RIP John Berger
I was in bed watching Ethel and Ernest die on Monday night when I heard that John Berger had passed away at the age of 90. Oh, the pain of living in the present world. He was the most humane writer of our times. I'm not sure who my favourite living writer is now. It is sad when that happens. The last time for me was when Muriel Spark died in 2006.
When Berger won the Booker Prize in 1972 for his novel "G", he (in)famously gave half the prize money to the Black Panther movement (although they were no longer active) in protest at the prize sponsors' exploitation of workers in the Caribbean. The other half he used to to write a much better book: A Seventh Man - in which, with photographer Jean Mohr, he depicted the lives of migrant workers in Europe. A book more people should have read. A book more people should read.
As is King: A Street Story - one of very few books I re-read (often around New Year for some reason) and one, you may have noticed, I mention at every opportunity. I was very disappointed that it wasn't shortlisted for the Booker Prize in 1999. (Come to think of it I am disappointed it didn't win him the Nobel Prize for Literature. Perhaps he should have sung it?) Maybe the Black Panther thing made him persona non grata, although he was longlisted for From A To X in 2008.
One of my favourite living writers, Ali Smith, says of him that "a few minutes with Berger and a better world, a better outcome, wasn’t fantasy or imaginary, it was impetus – possible, feasible, urgent and clear. It wasn’t that another world was possible; it was that this world, if we looked differently, and responded differently, was differently possible."

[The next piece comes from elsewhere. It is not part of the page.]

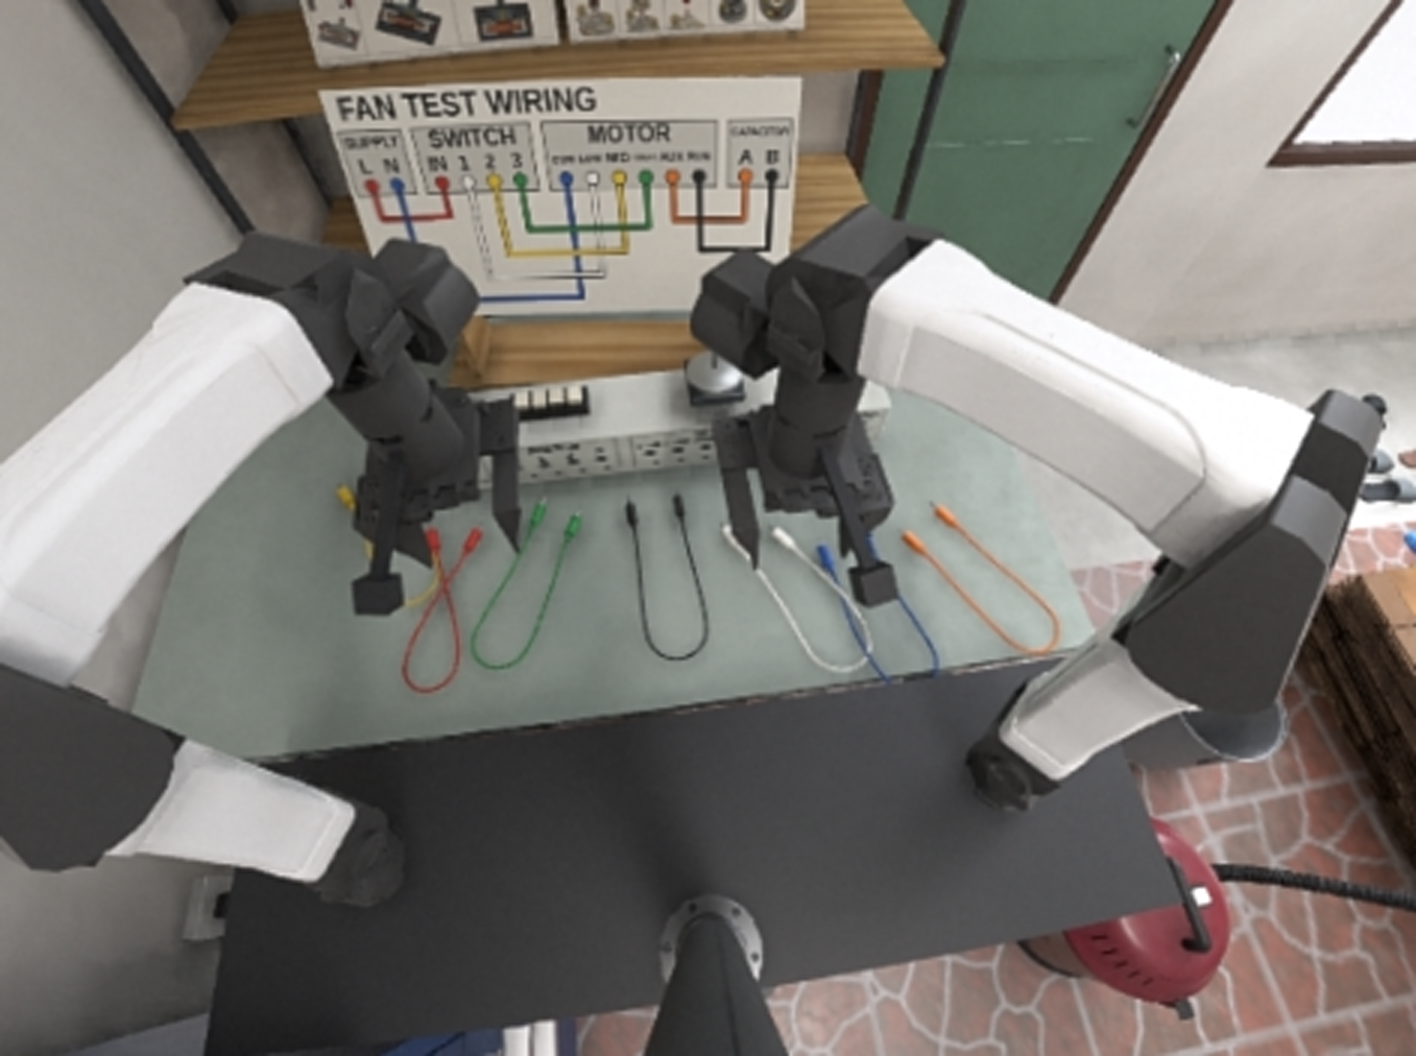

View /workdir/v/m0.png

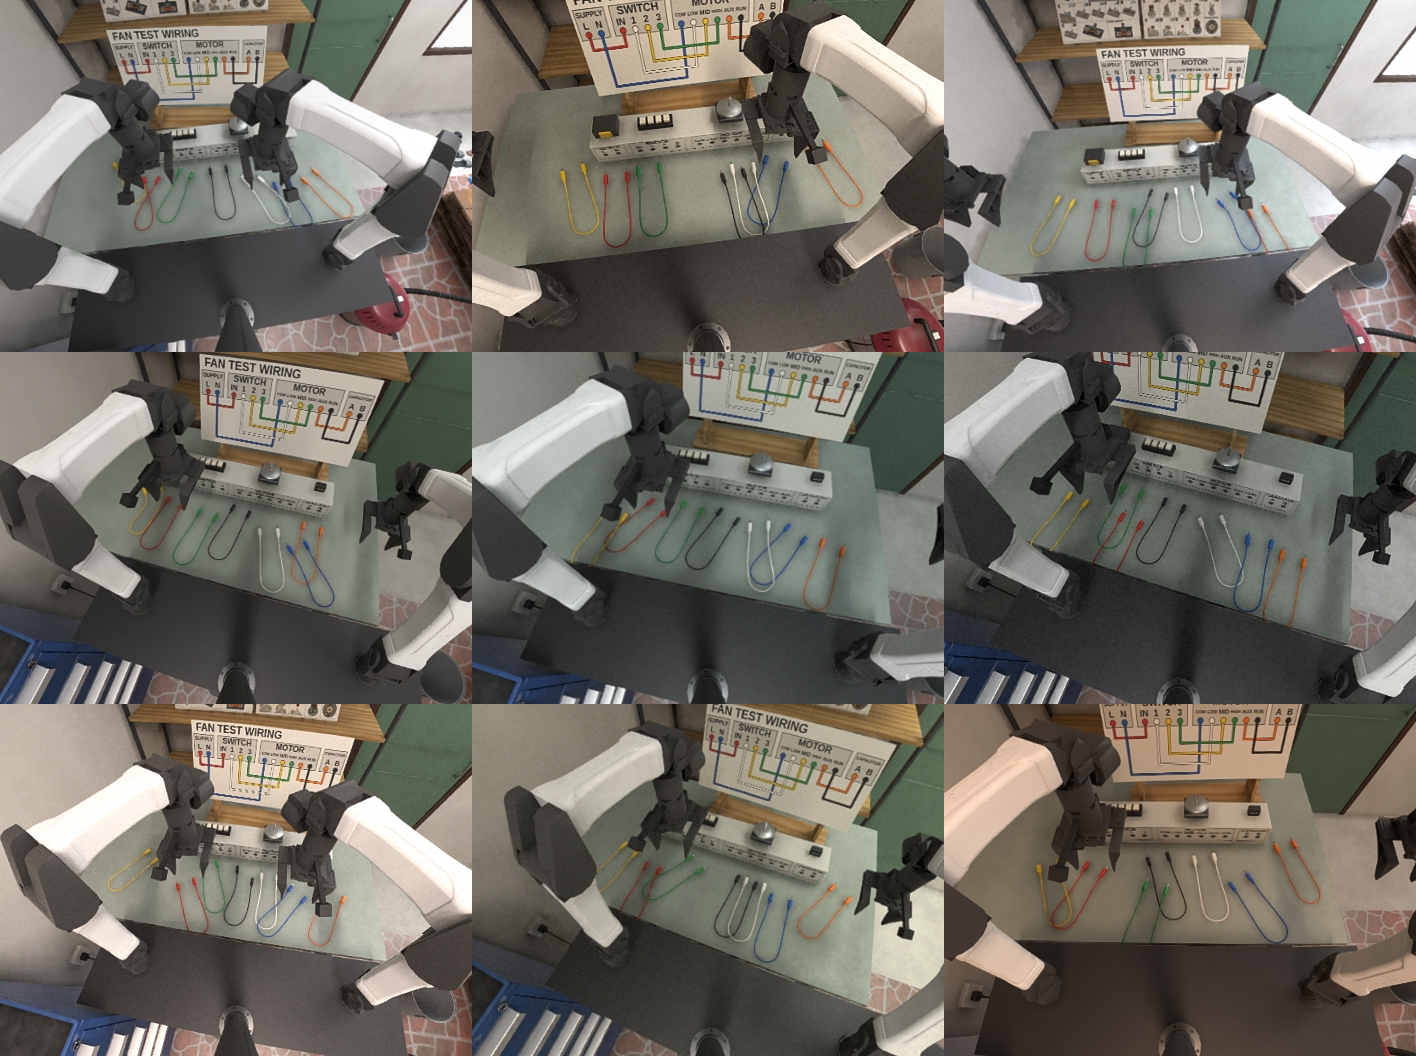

That better world looks less possible now, but maybe he has found it.
RIP John Berger
Meanwhile, the judges for the 2017 Man Booker Prize were announced just before Christmas, they are: Baroness Lola Young (chair); the travel writer Colin Thubron, whose novel To The Last City was longlisted for the prize in 2002; novelist Sarah Hall (who was shortlisted for The Electric Michelangelo in 2004 and longlisted for How To Paint A Dead Man in 2009); artist Tom Phillips; and literary critic Lila Azam Zanganeh. Their longlist will be revealed in July, the shortlist in September, and the winner announced on October 17th at London's Guildhall.